Championing optimum nutrition for the mind


The process of memory decline and brain shrinkage associated with Alzheimer’s Disease is thought to occur over a 30 to 40 year period, hence the need for screening from age 50. Both high homocysteine (Hcy) levels, and low folic and B12 levels in blood correlate with increasing risk for AD. This article reviews the research evidence that support this position and discusses the follow on research questions: at what point in the process is cognitive decline reversible; and what dose of nutrients confers protection?

Alzheimer’s Disease

Alzheimer’s Disease (AD) is characterised by a progressive loss of cognitive functions including memory, language, judgment, praxis and orientation and is diagnosed on the basis of shrinking in the thickness of the medial temporal lobe, which is considered to be the primary pathology that generates the associated symptoms. [1] The detectable, preclinical phase of AD presents as mild cognitive impairment (MCI).[2] Episodic memory impairment is the most common initial symptom of MCI.[3] Poor performance in verbal or visuospatial memory recall, processing speed, attention and executive function tasks requiring planning or judgement & semantic fluency are common predictors of Alzheimer’s risk.[4] These are included in Food for the Brain’s Cognitive Function Test, which has been validated against existing best tests for these functions [18].

The process of memory decline and brain shrinkage associated with AD is thought to occur over a 30 to 40 year period, hence identifying the need for screening from age 50.[1]
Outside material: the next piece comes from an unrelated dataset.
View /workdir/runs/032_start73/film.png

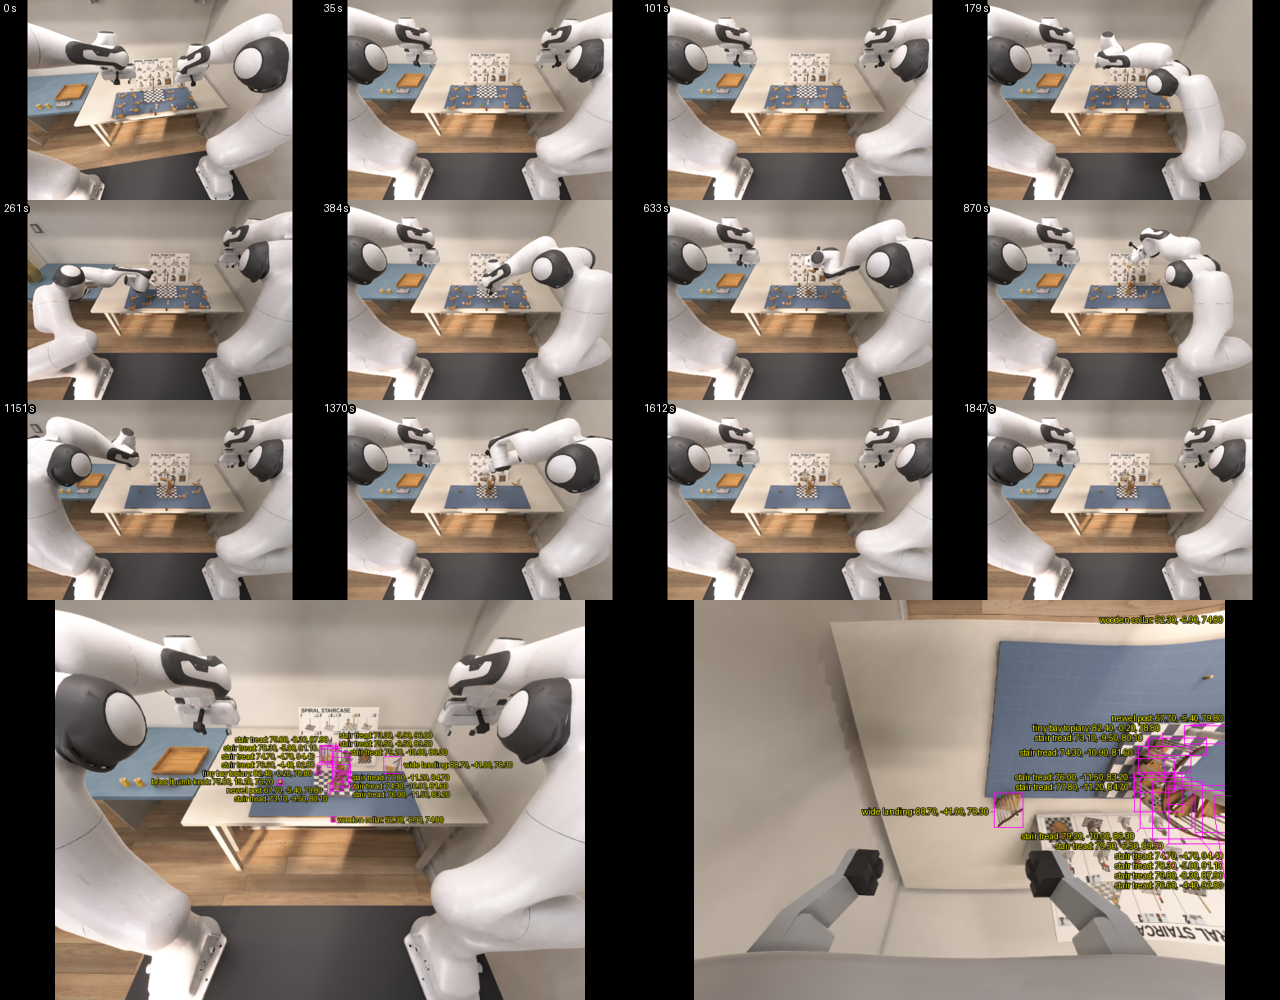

Figure 1 below shows the spread of Alzheimer’s neurodegeneration over 50 years (used with permission of AD Smith, adapted from PNAS, 2002 paper).

 

disease

 

Figure 1. Spread of Alzheimer’s neuro-degeneration over 50 years

 

High homocysteine, and low folic acid and B12 status as markers

Both high homocysteine (Hcy) levels, and low folic and B12 levels in blood correlate with increasing risk for AD according to a systematic review.[5] Another review[6], in 2008, concludes that: ‘Of seventy-seven cross-sectional studies on more than 34,000 subjects and 33 prospective studies on more than 12,000 subjects have shown associations between cognitive deficit or dementia and homocysteine and/or B vitamins’.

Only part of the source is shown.